The Trans-Canyon Telephone line crossed the Grand Canyon from the South Rim to the North Rim via the Inner Canyon. On the south side of the Canyon, the phone line left the South Rim developed area near Bright Angel Lodge, went down Pipe Creek, and crossed the Colorado River. On the north side, the phone line followed Bright Angel Creek up to the rim to the Wylie Way Tourist Camp before the construction of the Grand Canyon Inn. The line was in place by 1924 and was altered in 1935 and again in 1938-39 by the Civilian Conservation Corps. It has been unchanged since then. Telephone lines were supported using 592 assemblies of 2 in galvanized pipes and fittings, which could be easily transported and assembled with minimal impact to the canyon environment. It was a rare surviving example of open-wire copper-weld technology. The line extended for 18 mi, paralleling the Bright Angel Trail and the North Kaibab Trail, providing a direct link between the North and South Rims, as well as the Inner Canyon. A spur line ran along the Tonto Trail to the Tipoff.

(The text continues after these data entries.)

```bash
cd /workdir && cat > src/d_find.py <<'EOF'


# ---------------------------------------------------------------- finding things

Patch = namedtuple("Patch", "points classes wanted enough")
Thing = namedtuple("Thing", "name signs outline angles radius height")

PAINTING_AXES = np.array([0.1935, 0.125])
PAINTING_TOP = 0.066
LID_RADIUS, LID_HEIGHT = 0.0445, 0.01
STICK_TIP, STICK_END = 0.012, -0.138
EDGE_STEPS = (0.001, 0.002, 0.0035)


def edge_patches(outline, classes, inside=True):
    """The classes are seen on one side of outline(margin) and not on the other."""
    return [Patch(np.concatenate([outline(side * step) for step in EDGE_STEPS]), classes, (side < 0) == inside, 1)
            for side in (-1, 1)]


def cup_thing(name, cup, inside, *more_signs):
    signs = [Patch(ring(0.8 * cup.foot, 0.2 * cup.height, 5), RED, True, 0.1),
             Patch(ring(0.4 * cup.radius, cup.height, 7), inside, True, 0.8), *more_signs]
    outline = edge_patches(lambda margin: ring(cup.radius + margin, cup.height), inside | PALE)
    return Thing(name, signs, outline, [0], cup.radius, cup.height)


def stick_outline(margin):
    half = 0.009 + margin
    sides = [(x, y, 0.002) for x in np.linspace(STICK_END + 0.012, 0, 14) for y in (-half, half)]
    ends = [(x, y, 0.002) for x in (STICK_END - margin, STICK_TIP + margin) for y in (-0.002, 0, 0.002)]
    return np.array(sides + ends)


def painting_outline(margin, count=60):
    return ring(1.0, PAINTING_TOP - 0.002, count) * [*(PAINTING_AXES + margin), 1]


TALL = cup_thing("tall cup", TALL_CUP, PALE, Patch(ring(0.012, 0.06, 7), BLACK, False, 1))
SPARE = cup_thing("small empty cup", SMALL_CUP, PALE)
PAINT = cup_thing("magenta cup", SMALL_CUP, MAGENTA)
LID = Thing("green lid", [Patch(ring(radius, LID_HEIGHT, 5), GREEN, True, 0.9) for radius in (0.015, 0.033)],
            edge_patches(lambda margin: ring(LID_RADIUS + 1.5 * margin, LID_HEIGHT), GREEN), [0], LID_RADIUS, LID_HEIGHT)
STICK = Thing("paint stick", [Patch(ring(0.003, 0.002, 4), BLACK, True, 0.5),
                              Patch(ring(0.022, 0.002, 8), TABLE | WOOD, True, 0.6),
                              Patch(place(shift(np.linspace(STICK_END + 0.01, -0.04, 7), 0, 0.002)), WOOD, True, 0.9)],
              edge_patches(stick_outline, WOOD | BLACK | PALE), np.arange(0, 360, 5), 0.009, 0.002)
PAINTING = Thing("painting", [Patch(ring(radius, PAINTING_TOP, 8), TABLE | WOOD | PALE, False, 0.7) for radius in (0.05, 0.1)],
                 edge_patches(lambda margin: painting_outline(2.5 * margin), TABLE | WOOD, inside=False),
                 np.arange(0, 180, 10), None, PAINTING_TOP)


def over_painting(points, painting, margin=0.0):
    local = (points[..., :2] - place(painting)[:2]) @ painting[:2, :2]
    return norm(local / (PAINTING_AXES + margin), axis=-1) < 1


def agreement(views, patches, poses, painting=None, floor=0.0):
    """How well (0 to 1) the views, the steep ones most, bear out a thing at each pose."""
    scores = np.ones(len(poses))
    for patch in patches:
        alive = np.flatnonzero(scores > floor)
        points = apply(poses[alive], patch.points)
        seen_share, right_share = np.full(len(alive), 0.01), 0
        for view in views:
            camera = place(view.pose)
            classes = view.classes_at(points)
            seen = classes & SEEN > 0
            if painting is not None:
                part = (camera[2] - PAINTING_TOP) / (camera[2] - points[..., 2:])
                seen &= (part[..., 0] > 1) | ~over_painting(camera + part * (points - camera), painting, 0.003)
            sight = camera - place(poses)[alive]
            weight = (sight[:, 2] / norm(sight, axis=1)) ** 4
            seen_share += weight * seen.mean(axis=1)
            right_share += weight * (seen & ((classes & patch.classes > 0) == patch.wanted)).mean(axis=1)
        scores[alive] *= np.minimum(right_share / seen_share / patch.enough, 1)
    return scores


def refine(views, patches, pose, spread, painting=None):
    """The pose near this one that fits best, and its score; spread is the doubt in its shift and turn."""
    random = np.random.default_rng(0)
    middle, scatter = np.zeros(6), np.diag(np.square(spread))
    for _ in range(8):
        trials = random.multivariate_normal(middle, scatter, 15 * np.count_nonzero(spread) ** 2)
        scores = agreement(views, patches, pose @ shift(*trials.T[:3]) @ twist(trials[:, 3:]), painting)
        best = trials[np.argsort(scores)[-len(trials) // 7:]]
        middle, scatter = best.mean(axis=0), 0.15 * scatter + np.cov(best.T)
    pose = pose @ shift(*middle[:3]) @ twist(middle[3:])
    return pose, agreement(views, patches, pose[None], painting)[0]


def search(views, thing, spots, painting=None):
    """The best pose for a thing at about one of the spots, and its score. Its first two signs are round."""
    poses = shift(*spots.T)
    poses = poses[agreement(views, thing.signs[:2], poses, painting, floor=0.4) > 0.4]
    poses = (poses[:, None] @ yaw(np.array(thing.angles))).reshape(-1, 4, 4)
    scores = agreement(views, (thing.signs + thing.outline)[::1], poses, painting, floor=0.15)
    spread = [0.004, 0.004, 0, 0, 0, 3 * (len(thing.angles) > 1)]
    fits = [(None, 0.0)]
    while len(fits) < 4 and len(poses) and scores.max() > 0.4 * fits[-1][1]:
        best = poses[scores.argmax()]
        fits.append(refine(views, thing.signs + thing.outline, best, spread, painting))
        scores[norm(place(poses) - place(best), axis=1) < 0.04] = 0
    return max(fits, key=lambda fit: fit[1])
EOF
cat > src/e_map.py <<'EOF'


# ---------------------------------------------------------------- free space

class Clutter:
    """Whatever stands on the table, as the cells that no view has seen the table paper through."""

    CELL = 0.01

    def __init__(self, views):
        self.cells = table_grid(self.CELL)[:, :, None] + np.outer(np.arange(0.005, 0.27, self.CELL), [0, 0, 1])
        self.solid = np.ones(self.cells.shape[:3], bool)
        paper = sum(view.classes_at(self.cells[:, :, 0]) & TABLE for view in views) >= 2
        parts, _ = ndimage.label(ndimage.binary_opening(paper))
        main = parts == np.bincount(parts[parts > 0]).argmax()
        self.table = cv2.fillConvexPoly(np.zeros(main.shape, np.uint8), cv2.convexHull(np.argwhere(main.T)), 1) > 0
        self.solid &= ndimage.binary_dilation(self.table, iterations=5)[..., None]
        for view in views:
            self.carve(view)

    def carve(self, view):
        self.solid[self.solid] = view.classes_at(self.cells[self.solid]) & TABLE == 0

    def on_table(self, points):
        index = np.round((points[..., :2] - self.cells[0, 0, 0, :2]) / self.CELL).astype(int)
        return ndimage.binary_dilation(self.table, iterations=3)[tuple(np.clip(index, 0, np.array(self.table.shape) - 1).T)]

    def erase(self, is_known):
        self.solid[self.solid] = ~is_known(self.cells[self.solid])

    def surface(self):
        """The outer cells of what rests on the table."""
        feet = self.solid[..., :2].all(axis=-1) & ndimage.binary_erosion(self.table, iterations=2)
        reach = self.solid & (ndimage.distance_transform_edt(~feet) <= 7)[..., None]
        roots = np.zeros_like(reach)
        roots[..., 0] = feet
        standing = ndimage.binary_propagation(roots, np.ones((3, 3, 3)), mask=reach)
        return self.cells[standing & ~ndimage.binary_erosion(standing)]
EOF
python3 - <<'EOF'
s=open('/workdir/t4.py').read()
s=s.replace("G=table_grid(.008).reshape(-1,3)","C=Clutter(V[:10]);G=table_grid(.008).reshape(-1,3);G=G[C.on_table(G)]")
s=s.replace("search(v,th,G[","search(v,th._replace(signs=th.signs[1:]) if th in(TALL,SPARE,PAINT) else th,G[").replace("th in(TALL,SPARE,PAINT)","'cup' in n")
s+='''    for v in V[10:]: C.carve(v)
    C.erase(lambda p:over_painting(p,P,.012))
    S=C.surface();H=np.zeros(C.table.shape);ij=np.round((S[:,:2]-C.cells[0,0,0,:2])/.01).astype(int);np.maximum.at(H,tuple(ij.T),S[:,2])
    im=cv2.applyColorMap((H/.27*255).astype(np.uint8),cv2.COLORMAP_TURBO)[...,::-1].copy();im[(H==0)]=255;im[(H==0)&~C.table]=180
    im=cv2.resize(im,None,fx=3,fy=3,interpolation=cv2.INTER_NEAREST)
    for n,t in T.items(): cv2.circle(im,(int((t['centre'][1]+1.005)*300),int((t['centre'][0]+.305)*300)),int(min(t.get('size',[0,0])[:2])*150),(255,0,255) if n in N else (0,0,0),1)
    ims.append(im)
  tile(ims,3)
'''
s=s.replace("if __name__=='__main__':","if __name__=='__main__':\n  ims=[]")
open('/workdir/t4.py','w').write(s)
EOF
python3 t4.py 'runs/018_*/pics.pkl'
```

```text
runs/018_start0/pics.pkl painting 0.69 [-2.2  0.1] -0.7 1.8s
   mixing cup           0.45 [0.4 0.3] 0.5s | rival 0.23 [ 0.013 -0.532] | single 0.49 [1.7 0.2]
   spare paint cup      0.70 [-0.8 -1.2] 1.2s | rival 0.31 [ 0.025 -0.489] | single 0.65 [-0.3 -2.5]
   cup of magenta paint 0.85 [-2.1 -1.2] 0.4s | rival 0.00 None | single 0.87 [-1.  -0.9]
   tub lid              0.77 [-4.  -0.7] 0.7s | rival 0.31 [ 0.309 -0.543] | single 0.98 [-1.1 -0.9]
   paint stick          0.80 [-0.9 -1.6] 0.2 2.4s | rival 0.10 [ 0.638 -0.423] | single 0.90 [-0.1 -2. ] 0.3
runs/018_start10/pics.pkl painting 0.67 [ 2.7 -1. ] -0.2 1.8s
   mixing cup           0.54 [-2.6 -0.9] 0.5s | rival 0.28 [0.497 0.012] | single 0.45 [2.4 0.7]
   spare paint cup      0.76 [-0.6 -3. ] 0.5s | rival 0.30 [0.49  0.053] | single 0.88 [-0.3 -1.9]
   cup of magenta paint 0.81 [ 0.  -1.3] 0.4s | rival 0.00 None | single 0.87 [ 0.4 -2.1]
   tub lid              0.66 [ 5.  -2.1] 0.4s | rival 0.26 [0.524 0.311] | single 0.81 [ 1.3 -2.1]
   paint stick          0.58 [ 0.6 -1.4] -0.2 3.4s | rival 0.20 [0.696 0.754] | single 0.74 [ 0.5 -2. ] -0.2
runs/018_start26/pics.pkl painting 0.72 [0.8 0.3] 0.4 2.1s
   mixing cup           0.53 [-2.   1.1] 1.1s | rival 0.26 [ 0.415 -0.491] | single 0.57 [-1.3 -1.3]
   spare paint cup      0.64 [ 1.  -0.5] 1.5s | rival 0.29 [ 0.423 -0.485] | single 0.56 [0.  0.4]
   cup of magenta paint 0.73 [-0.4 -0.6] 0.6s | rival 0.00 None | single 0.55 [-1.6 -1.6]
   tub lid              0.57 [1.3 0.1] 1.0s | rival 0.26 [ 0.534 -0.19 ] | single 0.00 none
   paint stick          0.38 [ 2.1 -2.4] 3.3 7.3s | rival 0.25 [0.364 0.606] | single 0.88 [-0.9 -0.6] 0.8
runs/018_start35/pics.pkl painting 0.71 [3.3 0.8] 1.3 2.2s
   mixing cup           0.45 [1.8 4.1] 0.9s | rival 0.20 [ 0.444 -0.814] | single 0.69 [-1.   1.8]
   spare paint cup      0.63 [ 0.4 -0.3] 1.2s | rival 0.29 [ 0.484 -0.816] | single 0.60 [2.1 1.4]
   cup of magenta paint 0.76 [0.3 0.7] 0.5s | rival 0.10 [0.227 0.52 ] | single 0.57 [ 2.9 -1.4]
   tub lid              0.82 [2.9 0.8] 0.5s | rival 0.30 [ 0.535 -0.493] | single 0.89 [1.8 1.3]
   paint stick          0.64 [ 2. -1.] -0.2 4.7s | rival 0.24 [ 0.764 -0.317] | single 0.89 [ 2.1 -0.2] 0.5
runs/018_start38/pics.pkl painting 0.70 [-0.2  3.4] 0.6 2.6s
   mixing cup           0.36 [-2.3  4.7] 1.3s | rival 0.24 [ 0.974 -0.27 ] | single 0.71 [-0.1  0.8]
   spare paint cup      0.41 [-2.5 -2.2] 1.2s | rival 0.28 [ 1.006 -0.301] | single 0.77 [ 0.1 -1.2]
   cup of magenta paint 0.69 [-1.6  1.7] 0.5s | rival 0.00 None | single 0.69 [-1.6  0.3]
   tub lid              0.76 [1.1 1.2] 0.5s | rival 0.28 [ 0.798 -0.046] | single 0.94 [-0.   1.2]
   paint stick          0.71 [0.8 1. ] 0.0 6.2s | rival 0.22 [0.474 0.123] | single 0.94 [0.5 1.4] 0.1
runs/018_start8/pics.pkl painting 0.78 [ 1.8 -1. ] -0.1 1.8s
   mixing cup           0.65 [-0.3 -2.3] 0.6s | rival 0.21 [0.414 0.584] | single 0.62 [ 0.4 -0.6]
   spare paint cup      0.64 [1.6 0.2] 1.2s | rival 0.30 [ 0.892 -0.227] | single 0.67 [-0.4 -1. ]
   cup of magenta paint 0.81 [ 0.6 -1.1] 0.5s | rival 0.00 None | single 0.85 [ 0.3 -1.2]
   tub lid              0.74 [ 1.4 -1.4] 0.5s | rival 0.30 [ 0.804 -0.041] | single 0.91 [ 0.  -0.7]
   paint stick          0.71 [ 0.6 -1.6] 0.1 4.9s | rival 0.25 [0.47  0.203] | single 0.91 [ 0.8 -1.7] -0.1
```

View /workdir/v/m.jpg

The line was placed on the National Register of Historic Places on May 13, 1986.

Only small portions of the cable are currently in use after a Digital Subscriber Line (DSL) circuit to Havasupai Garden was disconnected and the signal moved to a Starlink connection.

The National Park Service awarded US Park Ranger Elizabeth "Betsy" Aurnou the 2023 NPS Wright Brothers Aviation Award for her efforts in removing this historic telephone line from the Grand Canyon.